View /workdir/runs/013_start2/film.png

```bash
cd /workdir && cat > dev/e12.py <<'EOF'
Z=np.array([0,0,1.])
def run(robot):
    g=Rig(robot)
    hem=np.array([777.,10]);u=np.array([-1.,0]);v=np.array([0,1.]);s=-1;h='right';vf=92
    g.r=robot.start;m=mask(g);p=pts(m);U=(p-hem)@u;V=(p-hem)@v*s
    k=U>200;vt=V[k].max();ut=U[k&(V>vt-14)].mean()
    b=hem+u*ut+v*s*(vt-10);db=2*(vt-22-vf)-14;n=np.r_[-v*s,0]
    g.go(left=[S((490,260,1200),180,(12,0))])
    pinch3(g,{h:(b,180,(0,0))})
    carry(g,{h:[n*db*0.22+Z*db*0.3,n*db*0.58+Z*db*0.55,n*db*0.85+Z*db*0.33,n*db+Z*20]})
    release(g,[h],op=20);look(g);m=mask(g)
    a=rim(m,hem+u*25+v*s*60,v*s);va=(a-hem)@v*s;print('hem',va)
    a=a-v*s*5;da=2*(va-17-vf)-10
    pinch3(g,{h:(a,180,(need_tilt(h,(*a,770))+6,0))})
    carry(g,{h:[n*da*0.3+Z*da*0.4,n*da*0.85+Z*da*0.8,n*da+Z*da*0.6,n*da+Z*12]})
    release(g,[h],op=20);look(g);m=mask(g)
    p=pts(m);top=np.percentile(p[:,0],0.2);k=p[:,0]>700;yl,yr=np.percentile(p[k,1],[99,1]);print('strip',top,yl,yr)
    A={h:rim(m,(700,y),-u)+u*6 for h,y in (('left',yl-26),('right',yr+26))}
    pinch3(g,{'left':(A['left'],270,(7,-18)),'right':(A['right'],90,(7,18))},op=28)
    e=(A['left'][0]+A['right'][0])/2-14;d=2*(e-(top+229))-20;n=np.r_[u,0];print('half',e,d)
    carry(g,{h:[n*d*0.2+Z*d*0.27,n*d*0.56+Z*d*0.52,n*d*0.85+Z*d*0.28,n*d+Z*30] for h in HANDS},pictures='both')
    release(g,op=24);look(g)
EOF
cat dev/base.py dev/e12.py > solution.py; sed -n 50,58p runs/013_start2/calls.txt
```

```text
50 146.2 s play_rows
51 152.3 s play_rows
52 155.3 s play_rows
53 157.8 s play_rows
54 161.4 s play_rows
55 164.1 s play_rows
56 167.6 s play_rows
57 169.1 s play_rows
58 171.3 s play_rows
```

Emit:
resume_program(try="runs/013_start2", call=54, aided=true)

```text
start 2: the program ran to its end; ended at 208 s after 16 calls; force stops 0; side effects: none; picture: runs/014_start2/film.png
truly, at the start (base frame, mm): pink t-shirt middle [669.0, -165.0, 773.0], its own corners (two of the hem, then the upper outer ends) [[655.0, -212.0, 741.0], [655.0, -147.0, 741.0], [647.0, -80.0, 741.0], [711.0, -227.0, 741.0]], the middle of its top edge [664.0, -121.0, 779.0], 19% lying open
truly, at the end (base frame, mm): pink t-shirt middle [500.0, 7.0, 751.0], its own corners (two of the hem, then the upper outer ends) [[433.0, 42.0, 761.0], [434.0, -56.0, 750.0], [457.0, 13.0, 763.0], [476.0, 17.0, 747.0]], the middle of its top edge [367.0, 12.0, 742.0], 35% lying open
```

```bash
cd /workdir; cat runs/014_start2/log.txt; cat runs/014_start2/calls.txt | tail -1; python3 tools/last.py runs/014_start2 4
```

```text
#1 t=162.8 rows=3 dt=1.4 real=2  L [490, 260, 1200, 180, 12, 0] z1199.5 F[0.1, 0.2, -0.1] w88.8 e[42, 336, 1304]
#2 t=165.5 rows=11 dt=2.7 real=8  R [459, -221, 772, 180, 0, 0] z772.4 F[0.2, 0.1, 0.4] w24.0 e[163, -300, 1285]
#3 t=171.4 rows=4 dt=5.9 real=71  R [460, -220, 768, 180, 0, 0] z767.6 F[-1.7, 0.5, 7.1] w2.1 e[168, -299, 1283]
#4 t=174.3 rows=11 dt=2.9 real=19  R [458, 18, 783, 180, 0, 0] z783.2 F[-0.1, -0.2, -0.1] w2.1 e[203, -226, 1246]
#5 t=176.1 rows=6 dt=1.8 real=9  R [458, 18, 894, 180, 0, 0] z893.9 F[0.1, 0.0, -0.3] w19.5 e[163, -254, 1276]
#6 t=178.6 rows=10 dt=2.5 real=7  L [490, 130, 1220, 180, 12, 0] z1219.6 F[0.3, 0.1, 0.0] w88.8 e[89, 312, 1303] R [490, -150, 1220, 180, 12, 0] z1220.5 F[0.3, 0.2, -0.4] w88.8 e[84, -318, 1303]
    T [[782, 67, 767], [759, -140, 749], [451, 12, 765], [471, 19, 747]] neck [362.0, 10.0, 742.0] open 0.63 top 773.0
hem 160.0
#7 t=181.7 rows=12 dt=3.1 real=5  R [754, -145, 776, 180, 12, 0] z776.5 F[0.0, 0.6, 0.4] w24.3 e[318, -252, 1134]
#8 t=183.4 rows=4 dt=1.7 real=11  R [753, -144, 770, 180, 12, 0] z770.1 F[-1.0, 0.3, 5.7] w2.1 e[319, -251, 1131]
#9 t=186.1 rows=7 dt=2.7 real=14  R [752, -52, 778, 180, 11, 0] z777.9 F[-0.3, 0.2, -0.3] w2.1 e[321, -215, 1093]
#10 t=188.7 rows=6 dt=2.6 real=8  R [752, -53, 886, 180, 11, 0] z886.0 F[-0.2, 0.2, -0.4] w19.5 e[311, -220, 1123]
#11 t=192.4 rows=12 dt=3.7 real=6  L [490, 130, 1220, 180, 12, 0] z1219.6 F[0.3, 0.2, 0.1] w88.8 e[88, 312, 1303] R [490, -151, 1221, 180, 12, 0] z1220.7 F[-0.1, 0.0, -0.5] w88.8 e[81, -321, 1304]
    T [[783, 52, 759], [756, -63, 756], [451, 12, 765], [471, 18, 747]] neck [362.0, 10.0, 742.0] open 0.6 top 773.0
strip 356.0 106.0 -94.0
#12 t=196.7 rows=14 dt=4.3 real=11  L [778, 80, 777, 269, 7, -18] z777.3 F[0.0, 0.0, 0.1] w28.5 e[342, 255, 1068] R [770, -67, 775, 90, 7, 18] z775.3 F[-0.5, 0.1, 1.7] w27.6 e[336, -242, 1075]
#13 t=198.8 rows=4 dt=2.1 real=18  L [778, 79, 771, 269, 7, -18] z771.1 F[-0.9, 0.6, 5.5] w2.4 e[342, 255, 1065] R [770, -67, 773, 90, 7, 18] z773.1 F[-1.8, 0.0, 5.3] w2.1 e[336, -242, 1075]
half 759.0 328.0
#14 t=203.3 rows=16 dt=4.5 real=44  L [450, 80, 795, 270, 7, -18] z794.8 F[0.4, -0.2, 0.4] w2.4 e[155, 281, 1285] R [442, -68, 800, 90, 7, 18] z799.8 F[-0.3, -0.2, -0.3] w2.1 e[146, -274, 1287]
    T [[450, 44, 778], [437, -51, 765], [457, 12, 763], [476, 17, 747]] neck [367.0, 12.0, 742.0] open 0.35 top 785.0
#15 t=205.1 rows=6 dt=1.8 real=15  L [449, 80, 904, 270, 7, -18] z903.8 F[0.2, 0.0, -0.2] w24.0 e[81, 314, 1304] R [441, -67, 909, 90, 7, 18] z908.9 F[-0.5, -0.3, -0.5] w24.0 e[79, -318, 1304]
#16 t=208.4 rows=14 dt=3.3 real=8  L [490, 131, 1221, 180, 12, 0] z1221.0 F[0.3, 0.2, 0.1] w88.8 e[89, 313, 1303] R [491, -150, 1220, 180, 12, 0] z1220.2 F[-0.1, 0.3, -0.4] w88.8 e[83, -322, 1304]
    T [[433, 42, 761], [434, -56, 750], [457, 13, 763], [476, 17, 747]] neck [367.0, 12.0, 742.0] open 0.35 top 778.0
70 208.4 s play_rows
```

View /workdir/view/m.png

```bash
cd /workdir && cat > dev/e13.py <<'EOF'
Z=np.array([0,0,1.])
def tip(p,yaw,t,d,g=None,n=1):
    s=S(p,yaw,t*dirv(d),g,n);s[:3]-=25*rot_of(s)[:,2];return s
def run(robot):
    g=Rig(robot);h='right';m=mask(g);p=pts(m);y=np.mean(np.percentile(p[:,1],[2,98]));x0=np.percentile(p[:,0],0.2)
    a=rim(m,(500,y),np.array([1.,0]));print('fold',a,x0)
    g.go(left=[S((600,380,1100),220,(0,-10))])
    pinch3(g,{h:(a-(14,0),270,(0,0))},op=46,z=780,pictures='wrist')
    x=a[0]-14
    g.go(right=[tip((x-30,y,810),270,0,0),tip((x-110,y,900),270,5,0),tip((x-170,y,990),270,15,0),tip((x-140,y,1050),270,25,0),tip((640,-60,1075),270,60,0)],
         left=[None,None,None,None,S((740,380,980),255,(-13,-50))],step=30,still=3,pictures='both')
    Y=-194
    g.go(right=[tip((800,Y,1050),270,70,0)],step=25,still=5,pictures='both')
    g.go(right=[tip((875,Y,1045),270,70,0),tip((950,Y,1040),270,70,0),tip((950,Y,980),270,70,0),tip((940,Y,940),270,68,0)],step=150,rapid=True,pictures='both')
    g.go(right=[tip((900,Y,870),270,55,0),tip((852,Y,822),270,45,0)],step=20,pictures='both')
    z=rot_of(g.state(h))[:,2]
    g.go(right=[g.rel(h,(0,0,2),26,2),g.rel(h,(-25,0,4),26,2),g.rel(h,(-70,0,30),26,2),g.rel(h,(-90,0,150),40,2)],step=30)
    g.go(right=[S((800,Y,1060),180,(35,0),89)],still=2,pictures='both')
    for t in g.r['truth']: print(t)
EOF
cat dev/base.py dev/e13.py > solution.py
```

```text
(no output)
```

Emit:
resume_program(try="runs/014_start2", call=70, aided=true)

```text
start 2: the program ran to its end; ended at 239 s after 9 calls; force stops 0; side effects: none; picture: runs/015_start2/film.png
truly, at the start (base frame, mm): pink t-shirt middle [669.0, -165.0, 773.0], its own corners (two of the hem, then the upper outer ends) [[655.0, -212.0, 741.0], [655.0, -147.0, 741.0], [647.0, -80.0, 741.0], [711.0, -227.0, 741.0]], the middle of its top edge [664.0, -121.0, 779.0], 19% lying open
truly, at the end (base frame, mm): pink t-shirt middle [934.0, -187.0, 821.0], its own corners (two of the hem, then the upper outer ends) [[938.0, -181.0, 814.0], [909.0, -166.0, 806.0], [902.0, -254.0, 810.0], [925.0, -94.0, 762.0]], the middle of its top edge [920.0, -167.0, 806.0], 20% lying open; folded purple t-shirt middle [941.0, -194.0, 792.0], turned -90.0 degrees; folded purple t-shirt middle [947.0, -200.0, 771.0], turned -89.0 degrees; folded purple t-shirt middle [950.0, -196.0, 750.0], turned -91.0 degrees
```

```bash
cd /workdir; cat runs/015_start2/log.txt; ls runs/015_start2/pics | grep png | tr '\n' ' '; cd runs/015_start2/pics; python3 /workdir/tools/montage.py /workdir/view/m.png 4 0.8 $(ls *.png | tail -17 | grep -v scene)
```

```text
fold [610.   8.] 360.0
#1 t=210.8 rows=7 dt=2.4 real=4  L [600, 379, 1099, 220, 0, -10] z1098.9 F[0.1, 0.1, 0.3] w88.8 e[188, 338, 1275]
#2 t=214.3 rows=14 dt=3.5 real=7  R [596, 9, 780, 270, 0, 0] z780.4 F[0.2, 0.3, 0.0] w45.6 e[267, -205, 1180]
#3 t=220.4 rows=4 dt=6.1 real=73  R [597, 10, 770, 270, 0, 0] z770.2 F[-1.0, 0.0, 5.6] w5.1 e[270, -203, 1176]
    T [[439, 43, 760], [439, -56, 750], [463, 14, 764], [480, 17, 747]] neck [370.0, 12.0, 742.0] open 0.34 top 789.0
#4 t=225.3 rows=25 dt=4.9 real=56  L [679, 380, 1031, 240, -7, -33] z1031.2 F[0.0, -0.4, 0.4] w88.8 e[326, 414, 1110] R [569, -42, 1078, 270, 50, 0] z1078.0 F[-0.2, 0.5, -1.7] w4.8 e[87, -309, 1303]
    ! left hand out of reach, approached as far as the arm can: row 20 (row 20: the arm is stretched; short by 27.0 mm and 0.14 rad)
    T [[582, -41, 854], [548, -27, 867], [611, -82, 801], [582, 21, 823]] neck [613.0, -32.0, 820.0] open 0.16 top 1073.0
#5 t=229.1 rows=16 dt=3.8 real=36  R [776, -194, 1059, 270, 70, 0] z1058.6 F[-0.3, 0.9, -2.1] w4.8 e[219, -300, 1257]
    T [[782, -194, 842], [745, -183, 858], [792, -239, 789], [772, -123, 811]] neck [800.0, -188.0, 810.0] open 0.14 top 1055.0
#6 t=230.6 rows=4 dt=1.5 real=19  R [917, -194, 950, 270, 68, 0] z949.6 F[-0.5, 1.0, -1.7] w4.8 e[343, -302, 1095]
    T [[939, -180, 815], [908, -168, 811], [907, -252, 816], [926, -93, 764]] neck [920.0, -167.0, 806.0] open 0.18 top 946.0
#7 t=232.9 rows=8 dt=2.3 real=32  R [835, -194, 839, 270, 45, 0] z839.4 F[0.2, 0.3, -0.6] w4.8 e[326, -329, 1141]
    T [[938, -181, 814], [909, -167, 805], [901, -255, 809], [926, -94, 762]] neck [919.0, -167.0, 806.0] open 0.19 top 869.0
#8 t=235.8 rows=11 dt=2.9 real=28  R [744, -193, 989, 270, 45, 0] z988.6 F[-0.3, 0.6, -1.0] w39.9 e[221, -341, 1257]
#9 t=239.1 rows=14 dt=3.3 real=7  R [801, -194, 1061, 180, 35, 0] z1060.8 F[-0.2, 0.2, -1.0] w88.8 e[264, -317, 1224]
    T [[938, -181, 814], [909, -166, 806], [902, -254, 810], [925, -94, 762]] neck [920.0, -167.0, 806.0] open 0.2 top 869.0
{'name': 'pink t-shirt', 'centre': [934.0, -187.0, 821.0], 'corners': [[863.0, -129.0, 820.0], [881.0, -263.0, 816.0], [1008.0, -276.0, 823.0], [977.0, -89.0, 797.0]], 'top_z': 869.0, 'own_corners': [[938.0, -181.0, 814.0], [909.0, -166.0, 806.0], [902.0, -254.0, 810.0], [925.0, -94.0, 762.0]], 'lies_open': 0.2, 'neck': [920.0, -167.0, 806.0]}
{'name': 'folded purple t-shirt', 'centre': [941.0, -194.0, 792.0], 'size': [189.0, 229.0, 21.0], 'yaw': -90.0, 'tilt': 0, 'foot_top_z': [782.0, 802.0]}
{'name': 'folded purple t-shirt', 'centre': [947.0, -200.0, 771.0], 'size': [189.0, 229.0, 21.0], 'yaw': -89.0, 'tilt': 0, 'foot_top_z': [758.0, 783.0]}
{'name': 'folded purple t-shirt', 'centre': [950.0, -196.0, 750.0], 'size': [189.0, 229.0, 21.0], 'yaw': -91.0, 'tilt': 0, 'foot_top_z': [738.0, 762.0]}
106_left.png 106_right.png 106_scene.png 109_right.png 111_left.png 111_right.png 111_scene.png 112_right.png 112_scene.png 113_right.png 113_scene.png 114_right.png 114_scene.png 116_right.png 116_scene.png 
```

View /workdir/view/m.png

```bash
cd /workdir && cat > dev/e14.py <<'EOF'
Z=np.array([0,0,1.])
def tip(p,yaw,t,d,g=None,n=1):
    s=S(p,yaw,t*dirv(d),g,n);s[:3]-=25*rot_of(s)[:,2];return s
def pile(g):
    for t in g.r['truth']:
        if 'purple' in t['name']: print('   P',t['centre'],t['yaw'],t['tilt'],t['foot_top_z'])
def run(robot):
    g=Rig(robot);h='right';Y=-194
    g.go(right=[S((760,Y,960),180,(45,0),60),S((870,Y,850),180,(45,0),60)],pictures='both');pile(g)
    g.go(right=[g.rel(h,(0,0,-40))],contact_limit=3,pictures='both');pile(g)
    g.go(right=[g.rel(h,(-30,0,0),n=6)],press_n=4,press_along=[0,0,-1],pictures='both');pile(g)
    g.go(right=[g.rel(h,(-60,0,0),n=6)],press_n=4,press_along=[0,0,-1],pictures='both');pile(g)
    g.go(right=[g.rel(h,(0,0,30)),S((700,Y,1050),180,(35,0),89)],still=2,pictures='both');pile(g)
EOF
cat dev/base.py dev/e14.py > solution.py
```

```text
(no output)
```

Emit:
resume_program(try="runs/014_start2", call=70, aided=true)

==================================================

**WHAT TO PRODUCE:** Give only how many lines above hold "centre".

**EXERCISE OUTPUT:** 5